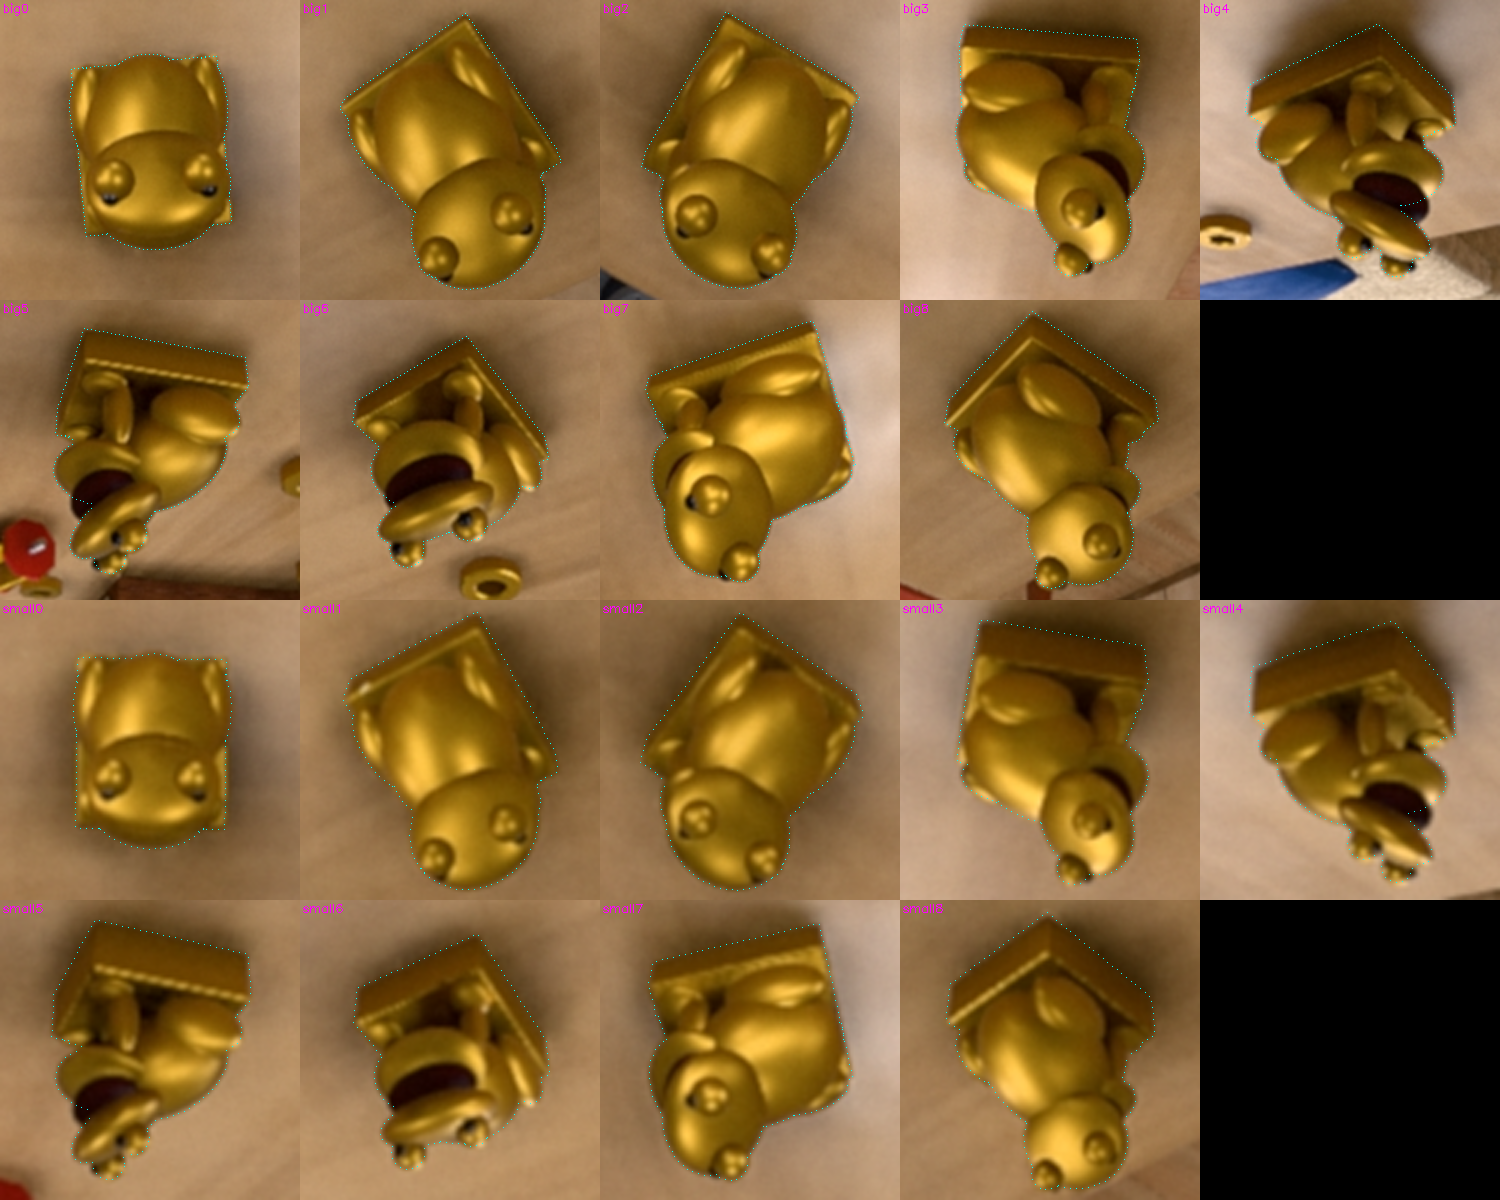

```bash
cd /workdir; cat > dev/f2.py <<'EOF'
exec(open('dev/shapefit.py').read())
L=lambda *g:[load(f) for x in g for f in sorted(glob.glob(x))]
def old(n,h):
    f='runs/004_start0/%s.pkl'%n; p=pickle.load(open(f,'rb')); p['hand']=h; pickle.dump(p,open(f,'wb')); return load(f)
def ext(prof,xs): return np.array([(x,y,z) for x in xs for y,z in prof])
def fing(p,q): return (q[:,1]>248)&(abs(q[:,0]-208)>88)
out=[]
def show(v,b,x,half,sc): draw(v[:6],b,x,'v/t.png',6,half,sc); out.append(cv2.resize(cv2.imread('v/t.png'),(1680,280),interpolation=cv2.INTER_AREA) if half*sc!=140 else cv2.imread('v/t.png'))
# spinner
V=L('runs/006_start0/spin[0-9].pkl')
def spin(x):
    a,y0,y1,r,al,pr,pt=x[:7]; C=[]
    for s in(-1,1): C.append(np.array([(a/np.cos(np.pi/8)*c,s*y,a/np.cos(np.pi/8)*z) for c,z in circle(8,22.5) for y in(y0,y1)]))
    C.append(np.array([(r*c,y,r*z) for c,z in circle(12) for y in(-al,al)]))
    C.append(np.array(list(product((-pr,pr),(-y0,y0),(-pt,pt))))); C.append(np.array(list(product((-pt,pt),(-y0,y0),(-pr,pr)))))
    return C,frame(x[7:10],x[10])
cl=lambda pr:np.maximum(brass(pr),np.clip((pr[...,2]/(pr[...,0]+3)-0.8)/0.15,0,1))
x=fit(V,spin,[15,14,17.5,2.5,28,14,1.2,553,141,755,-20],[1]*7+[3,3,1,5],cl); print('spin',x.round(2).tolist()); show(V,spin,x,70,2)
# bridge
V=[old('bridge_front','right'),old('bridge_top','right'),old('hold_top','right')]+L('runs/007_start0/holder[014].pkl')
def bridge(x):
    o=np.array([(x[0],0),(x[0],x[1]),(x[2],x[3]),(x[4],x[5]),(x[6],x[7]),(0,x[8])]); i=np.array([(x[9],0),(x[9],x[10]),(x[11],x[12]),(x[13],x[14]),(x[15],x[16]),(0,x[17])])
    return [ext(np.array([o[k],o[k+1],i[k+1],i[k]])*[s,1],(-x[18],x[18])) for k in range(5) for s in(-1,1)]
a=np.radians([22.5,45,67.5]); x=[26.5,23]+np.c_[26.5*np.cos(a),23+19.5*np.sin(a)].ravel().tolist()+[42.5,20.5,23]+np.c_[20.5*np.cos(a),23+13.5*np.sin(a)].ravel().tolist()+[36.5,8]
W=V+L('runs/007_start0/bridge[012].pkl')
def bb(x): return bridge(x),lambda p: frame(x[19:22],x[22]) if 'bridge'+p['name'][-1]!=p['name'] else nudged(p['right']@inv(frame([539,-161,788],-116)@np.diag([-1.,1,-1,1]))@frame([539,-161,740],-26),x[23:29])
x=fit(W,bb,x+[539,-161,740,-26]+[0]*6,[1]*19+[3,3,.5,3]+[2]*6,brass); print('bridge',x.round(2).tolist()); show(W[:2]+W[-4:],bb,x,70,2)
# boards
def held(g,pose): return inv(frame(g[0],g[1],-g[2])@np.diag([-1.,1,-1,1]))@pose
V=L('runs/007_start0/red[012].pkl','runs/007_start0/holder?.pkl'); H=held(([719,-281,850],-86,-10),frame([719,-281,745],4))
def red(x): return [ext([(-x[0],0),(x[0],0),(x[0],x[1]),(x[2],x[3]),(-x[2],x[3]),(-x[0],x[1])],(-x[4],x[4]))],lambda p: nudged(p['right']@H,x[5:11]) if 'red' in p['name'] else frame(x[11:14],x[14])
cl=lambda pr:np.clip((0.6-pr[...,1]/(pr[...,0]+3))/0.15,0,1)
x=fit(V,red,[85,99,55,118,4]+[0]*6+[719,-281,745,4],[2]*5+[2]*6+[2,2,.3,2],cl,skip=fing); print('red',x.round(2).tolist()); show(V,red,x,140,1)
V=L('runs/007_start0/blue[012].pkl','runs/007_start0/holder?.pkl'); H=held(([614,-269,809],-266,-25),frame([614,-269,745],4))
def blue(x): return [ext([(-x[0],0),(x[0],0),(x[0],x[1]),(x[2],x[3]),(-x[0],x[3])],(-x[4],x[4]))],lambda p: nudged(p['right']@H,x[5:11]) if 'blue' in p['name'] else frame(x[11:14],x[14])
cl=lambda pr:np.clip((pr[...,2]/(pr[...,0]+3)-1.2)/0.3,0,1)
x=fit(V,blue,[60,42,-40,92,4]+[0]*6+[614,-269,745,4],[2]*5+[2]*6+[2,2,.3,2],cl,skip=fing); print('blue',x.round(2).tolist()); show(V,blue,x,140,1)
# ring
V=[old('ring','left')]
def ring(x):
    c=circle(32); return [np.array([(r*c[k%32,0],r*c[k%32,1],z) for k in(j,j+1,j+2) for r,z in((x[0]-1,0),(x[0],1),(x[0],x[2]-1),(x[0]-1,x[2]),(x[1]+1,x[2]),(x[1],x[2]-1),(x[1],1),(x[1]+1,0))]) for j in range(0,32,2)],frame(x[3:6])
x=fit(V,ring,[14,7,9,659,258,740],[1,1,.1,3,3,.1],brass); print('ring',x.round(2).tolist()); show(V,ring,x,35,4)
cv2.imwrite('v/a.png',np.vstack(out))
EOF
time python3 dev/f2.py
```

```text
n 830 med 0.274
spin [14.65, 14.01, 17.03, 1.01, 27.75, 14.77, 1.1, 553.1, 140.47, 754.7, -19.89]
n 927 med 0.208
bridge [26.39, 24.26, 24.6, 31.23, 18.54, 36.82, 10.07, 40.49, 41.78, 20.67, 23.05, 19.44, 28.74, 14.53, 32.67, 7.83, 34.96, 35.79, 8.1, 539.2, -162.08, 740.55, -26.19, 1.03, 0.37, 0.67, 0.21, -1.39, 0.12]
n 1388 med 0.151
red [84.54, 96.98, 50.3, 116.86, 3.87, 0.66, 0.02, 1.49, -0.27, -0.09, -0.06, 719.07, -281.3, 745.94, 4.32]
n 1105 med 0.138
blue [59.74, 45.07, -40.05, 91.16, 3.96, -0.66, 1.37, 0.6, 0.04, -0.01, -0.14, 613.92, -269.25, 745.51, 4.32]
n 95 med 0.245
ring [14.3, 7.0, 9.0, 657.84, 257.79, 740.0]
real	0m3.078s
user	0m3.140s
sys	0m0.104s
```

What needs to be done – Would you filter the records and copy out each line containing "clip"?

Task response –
cl=lambda pr:np.maximum(brass(pr),np.clip((pr[...,2]/(pr[...,0]+3)-0.8)/0.15,0,1))
cl=lambda pr:np.clip((0.6-pr[...,1]/(pr[...,0]+3))/0.15,0,1)
cl=lambda pr:np.clip((pr[...,2]/(pr[...,0]+3)-1.2)/0.3,0,1)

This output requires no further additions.